Commenting on yet another case of campus SJWs run mad, in which a college junior made the mistake of expressing his disinterest in black girls and was subsequently suspended for six months, Walter Hudson nails their end game:
In a real sense, relationships are a privilege. In a world where relationships are consensual, they are a privilege sustained by mutual consent. I retain certain privileges with my spouse, my children, my friends and co-workers, the members of my congregation, and anyone else willing to associate with me.
If we’re going to bemoan such privilege as somehow unfair to those we choose not to associate with, the only practical remedy is removing consent from relationships.

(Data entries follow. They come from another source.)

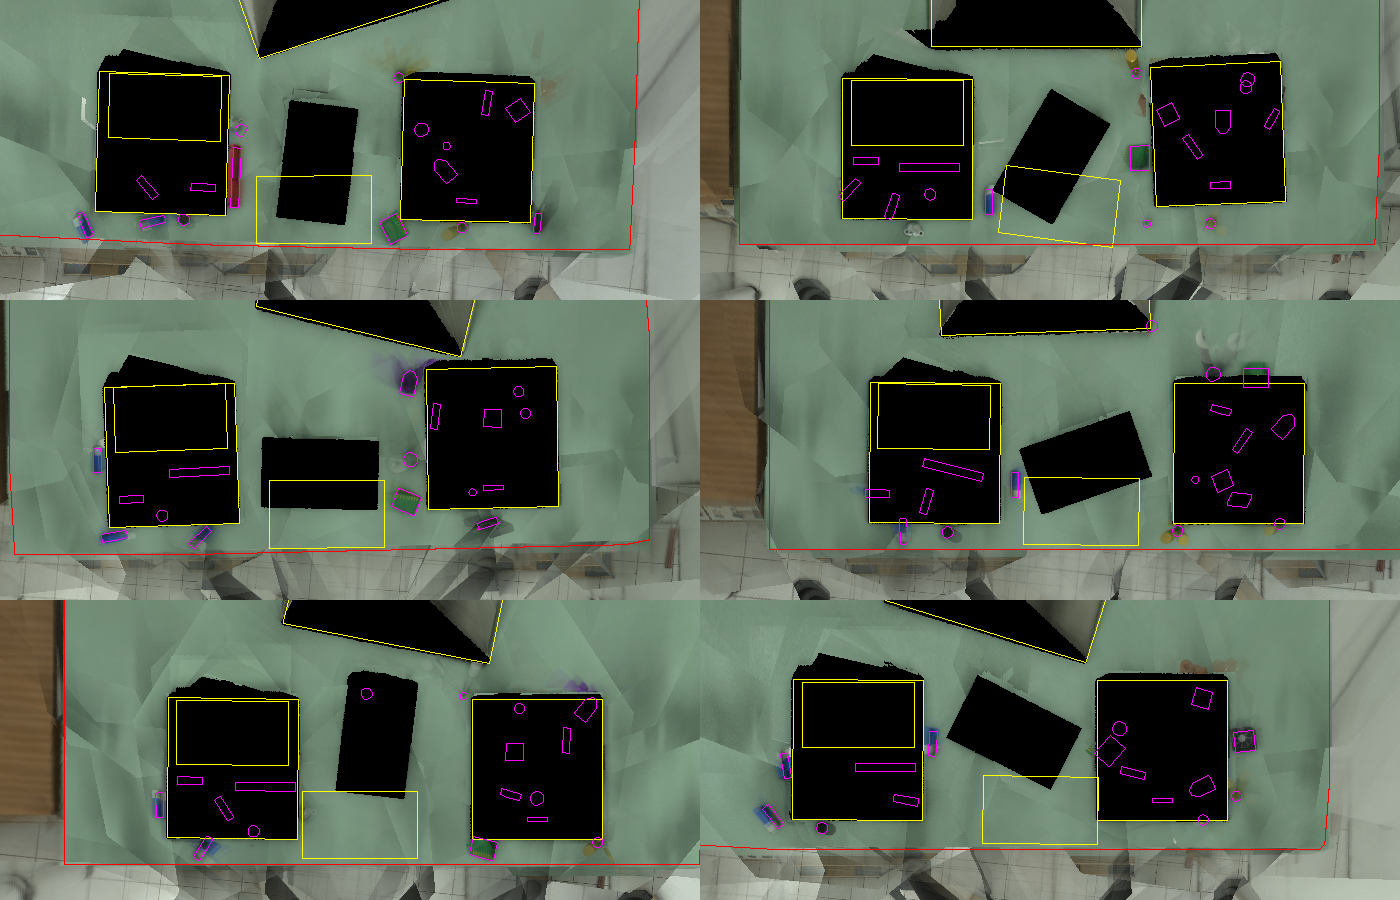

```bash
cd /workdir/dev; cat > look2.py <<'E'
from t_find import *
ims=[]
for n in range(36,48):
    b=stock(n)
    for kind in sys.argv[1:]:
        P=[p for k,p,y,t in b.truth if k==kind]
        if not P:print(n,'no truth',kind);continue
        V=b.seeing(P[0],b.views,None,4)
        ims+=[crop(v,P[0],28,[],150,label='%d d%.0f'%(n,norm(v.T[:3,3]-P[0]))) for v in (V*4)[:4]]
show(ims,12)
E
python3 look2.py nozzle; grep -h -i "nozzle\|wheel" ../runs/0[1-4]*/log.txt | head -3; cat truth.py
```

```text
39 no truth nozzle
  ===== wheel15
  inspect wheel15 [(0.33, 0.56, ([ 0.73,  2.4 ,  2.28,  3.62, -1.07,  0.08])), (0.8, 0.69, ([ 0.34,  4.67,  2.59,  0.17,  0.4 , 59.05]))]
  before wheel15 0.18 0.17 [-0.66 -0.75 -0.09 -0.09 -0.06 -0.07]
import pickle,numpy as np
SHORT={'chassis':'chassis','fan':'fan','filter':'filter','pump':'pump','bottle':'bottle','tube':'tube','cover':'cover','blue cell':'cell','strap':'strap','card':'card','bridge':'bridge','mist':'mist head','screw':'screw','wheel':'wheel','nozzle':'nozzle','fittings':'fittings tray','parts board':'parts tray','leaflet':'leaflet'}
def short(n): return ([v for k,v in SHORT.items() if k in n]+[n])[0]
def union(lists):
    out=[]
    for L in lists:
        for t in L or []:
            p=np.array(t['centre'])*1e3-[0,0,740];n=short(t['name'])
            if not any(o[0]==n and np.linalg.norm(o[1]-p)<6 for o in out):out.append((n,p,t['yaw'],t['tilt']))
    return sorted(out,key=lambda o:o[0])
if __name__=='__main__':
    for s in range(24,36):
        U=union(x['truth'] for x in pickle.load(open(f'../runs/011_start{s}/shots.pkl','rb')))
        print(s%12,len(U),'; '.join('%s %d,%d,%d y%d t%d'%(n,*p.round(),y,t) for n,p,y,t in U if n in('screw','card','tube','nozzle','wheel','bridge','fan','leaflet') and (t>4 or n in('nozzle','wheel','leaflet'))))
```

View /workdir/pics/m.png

And this is the point where things get interesting, as one group of campus radicals insists on such things as Yes Means Yes consent rules where you pretty much have to ask permission not only for sex but every step along the way (can I kiss your neck? can I touch your right boob? what about the left one? can I kiss your neck again? etc.) while another group wants to eliminate consent, or at least make it so you can’t not consent to their sexual advances even if they can refuse yours.
Some nutjobs even call it “reverse rape” as in this piece from Thought Catalog that we hope is satire:
That’s as much a Patriarchal power move as rape—in fact, it is rape. Denying a woman sexual fulfillment is rape. He didn’t force me to have sex with him, but he forced me not to have sex with him when I really wanted to—this is obviously just as bad.
…except we’ve seen screencaps from Tumblr expressing the same sentiments that sure didn’t seem to be kidding.
Consent for me but not for thee. The battle of the activists is starting to get entertaining, better make some popcorn.